Monday, September 28, 2009

Why Poetry?

I've been having a hard time thinking about what to write this week. We talked about some great things, but I just wasn't feeling a particular one...do you know what I mean? Haha. But then I thought back to a completely different class last week. I'm taking Introduction to British Literature with Dr. Stutz this semester, and it is an incredible class. I have it right after Honors Lit on Tuesdays and Thursdays. So I walked into class last week...after we've been reading poetry all class in Honors...and guess what we're reading in British Lit. Poetry. Go figure. I'm not going to lie - poetry is not my strong point. But between the two classes, I learned something...something so important.

Dr. Abernathy brought up what poetry is - it's place in the "circle" of literature. Dr. Stutz asked us "what exactly is poetry?" I couldn't find the answer! It thoroughly frustrated me. But I think I'm on the right track to the answer now, after reading Sir Philip Sidney's Apology for Poetry. Between that and Dr. Abernathy explanation, some dots are starting to connect.
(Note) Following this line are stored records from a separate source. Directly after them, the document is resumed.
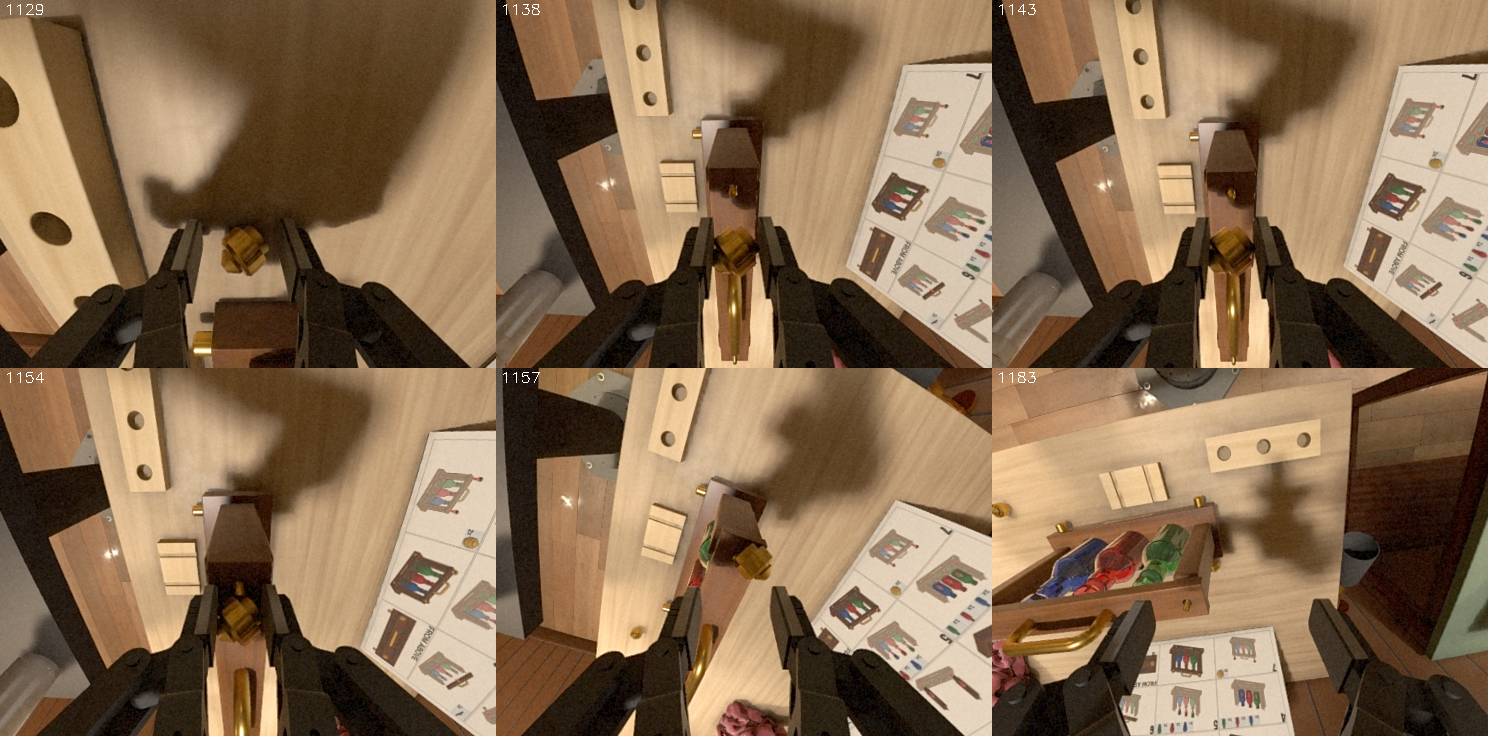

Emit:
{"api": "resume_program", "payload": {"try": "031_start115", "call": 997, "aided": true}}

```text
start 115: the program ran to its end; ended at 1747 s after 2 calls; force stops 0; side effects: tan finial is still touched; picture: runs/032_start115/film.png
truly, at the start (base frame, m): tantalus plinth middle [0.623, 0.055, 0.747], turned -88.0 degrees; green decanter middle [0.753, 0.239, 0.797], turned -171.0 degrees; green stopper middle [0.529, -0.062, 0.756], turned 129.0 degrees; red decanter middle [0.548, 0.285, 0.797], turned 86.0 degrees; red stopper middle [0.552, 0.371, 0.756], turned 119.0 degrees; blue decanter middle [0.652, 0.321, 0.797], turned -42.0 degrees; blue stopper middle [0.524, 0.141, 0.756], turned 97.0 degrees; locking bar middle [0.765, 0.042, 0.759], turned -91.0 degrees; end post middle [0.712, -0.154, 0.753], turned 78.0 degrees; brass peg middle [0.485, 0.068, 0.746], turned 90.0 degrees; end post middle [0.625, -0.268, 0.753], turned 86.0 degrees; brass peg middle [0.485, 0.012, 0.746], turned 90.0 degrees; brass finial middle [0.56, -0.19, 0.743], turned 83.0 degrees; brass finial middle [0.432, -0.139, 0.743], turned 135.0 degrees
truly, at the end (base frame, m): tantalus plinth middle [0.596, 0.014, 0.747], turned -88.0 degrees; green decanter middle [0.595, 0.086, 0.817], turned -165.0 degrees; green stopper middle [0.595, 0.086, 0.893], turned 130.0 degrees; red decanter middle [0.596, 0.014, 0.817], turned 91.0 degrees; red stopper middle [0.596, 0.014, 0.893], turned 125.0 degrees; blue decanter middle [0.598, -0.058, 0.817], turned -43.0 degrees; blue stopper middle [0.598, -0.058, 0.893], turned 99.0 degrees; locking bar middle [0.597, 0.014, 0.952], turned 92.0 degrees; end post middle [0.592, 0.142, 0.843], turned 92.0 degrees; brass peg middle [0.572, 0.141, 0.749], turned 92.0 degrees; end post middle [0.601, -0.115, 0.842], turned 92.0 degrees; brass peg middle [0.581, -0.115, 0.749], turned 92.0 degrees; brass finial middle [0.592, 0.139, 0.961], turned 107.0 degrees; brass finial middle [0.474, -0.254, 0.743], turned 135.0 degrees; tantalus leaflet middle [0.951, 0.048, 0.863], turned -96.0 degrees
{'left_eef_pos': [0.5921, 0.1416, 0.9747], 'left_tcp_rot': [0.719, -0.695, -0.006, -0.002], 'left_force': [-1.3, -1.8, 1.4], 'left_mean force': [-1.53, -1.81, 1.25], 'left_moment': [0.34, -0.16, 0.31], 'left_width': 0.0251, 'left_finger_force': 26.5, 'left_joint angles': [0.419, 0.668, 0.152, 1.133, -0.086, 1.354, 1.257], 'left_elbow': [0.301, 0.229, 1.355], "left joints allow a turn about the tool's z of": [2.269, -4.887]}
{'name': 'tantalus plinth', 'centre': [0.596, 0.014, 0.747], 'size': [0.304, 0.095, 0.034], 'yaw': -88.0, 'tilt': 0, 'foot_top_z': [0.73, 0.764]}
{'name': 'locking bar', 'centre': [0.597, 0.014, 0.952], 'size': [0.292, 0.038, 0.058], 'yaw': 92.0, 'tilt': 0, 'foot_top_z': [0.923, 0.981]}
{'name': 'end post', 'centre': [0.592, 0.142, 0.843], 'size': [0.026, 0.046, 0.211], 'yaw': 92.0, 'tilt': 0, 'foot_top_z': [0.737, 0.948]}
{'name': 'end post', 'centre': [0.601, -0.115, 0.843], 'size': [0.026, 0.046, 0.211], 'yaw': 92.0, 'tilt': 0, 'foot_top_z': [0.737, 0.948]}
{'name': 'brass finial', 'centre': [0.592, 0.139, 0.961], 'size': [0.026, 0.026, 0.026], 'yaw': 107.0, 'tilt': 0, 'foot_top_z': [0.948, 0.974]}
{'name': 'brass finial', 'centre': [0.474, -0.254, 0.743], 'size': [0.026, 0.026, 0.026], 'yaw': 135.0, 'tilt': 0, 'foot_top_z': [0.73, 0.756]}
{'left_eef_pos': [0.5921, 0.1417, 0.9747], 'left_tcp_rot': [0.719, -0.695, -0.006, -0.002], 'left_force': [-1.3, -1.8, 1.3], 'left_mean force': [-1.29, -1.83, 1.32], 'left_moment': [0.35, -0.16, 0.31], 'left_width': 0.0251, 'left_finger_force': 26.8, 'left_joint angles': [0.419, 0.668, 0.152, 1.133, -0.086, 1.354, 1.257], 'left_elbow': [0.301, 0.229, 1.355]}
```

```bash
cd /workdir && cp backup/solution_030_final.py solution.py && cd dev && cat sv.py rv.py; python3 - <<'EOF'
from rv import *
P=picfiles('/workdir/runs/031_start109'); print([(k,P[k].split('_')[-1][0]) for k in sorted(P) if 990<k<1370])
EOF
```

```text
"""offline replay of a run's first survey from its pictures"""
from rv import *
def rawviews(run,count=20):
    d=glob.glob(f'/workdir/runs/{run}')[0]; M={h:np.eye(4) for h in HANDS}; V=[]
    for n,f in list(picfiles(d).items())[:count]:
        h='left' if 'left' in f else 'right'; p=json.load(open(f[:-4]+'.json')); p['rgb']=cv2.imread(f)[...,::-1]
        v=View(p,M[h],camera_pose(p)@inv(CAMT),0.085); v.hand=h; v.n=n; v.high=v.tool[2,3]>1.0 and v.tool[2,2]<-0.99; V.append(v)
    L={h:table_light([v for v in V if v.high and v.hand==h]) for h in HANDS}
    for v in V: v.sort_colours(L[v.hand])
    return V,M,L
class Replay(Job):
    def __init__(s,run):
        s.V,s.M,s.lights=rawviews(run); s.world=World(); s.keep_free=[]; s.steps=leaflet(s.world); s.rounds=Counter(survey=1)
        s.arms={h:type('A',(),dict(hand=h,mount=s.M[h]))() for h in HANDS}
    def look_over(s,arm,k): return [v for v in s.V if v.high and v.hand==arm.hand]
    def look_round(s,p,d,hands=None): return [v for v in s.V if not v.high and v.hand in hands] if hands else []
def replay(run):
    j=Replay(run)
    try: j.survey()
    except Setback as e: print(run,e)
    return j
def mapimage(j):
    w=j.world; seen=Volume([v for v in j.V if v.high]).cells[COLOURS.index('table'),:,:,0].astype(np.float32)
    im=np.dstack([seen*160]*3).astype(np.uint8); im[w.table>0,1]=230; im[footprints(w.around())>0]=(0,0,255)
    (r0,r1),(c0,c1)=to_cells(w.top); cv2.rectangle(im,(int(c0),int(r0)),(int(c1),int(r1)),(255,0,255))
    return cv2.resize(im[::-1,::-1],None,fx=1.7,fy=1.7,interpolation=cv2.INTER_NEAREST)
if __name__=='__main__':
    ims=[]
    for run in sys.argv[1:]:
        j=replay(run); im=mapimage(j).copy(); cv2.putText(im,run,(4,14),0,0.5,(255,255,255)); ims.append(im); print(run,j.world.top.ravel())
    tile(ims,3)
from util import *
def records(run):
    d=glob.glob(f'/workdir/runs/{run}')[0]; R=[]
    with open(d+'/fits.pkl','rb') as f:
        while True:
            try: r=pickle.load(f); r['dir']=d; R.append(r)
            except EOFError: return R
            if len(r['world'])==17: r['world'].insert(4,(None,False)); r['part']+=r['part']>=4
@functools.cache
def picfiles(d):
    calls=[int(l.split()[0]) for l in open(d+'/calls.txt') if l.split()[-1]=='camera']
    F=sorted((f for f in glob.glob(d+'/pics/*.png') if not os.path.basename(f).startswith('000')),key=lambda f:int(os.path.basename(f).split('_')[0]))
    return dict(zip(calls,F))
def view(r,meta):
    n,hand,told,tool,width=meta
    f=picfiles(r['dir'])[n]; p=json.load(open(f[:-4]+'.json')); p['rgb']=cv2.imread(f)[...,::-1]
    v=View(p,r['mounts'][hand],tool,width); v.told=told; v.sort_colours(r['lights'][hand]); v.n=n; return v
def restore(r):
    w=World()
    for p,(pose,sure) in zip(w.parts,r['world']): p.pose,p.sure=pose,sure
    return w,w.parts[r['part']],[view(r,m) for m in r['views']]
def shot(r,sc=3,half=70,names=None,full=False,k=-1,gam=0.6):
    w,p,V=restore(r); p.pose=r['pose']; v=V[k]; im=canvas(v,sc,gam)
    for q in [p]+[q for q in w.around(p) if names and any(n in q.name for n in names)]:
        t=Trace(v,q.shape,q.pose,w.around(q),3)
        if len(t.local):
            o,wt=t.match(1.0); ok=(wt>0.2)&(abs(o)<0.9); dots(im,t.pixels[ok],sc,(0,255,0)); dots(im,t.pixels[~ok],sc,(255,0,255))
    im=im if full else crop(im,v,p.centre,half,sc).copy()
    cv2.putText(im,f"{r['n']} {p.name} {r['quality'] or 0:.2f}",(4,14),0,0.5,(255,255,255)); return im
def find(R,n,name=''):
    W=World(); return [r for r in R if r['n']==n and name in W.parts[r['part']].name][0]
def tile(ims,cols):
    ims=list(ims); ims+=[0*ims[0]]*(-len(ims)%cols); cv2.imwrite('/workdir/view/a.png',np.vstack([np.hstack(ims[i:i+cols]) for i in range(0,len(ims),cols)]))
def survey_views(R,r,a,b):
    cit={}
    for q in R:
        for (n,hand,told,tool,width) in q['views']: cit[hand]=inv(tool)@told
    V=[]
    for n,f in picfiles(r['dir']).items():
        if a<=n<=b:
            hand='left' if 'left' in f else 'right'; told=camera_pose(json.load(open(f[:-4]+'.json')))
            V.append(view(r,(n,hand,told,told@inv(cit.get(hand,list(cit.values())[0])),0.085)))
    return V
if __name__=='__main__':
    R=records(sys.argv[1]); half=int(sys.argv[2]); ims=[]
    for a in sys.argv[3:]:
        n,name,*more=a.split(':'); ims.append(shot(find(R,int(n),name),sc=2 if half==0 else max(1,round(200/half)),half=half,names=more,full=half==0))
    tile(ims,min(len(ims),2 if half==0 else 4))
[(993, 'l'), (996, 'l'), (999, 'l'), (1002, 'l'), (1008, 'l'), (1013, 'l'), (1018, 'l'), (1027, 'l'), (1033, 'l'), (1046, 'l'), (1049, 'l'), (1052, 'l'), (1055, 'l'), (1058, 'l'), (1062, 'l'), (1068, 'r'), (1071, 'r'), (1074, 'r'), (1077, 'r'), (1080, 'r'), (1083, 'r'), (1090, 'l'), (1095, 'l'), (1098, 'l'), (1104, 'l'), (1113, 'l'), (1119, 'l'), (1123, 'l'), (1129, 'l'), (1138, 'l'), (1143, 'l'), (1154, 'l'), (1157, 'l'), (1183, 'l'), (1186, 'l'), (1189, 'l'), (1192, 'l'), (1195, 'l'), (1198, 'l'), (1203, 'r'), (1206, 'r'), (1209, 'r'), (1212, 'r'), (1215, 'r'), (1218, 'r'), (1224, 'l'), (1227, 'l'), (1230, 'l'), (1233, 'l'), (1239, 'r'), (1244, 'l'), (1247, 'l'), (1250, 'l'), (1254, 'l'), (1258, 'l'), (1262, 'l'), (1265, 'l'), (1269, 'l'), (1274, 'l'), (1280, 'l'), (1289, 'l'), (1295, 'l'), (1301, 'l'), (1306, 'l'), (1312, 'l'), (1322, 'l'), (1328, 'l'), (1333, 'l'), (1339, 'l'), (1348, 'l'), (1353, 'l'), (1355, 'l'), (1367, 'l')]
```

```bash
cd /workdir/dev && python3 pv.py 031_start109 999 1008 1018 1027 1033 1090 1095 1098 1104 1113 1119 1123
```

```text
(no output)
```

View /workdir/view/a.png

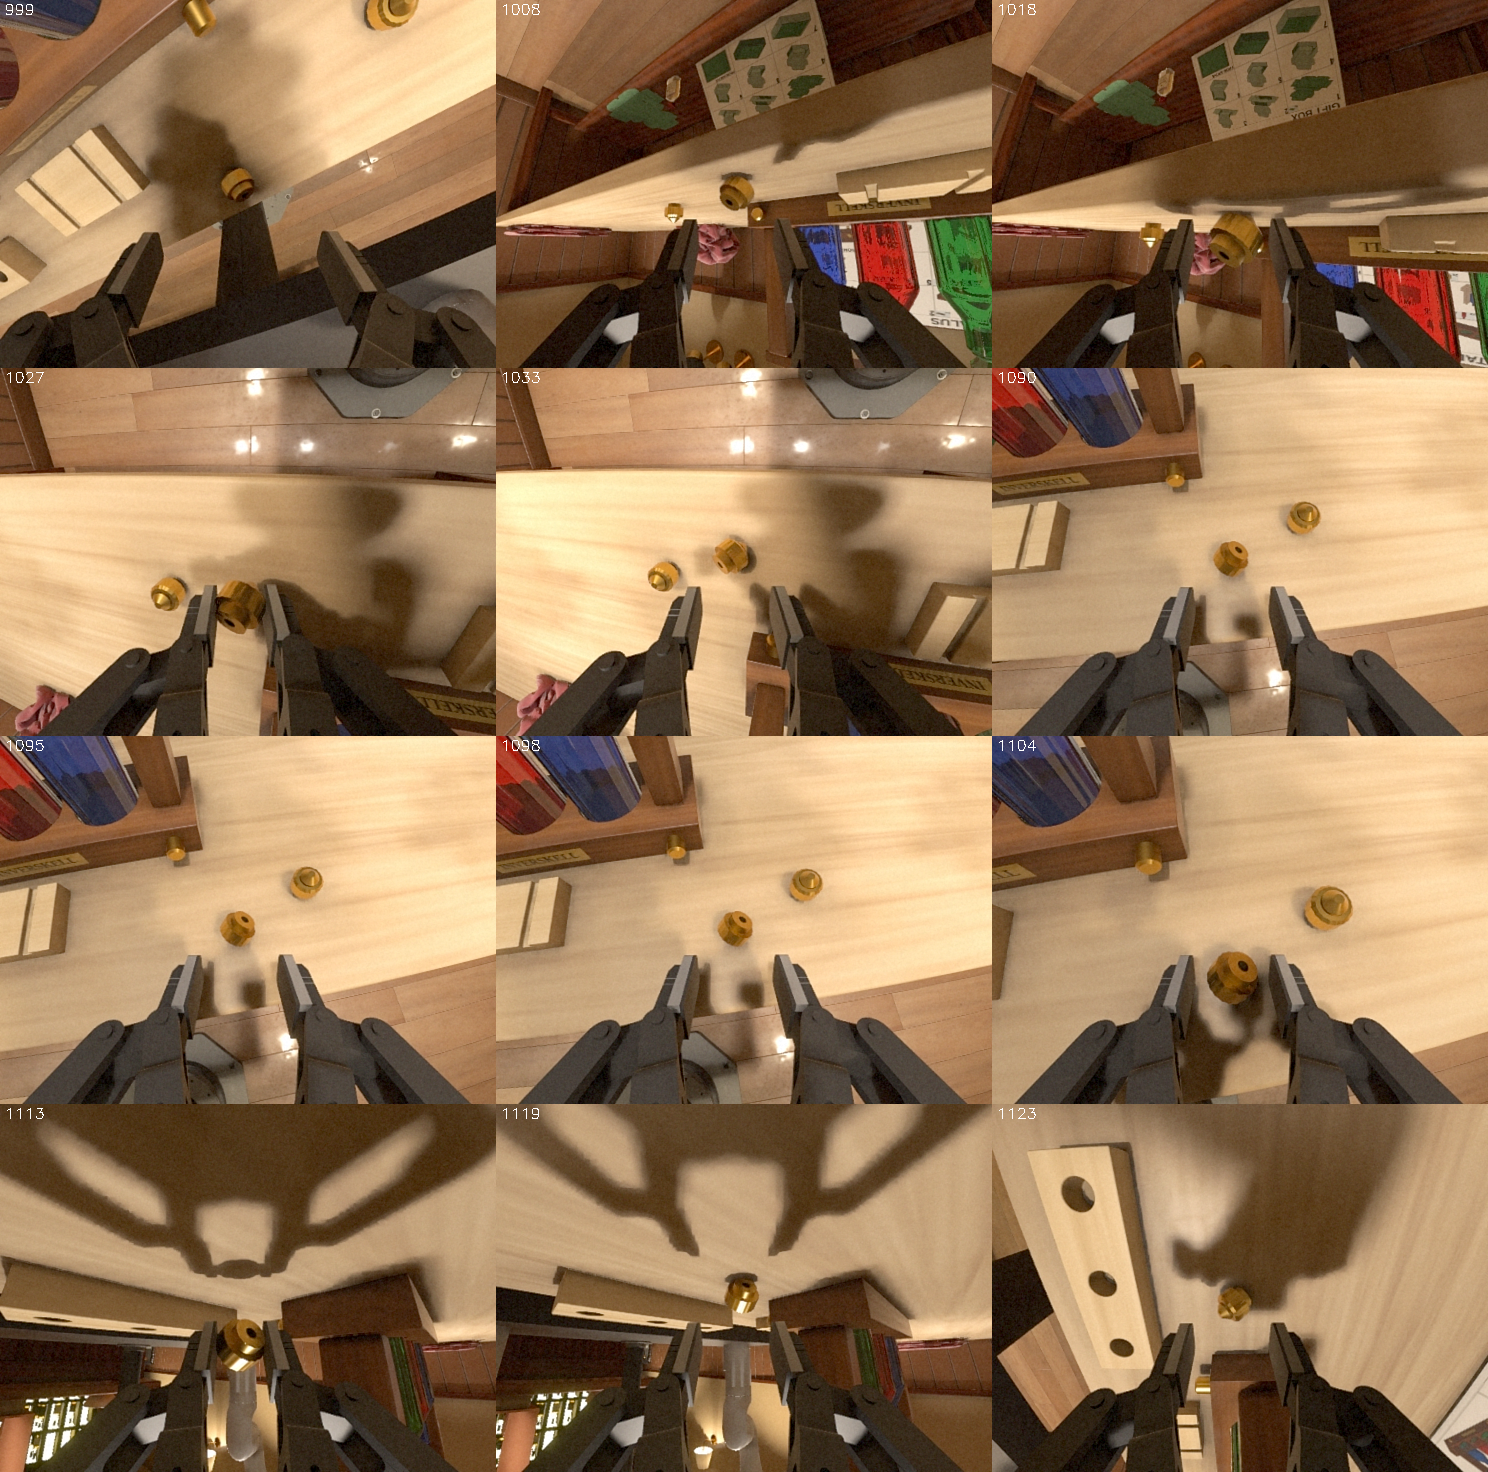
Poetry aggravates me sometimes. It bothers me that I have to read the same thing over and over and over again to get the meaning - or even a possible meaning! Why not just tell it in a story? But that's the point! To quote Dr. Abernathy, "It''s when you want to skip that word or line that you need to go back and search it out." The poet and the writer of prose can both powerfully represent Truth. But perhaps the way the poet presents the Truth is what makes it so confounding...and so beautiful once it is understood. The poet limits his language; he uses rhyme and rhythm to surround his message and symbolism to display it in a new light. The poet can say the same thing - the same Truth - in fewer words. It seems to me that it is like a treasure. A person could run aground on an island and find a heap of gold and jewels on the shore. But what if he ran aground, found a cave, and inside it was a huge chest that was locked. What if he searched the entire island for they key, or for some way to open it...and when he did, the treasure itself was of no more value than the treasure on the shore. But to him, it was even more precious because of the process it took him to discover it. It was locked and hidden from him, which made him desire even more strongly to open it. Dr. Abernathy used a phrase Thursday referring to a line in Coleridge, "forbidding something in order to excite desire." Perhaps that what a poet does...writes his words differently...conceals them in a chest...encloses them from the obvious...forbids us from knowing the Truth easily...hiding the key so that we have to search for it...making the treasure all the more beautiful after the journey to open the chest.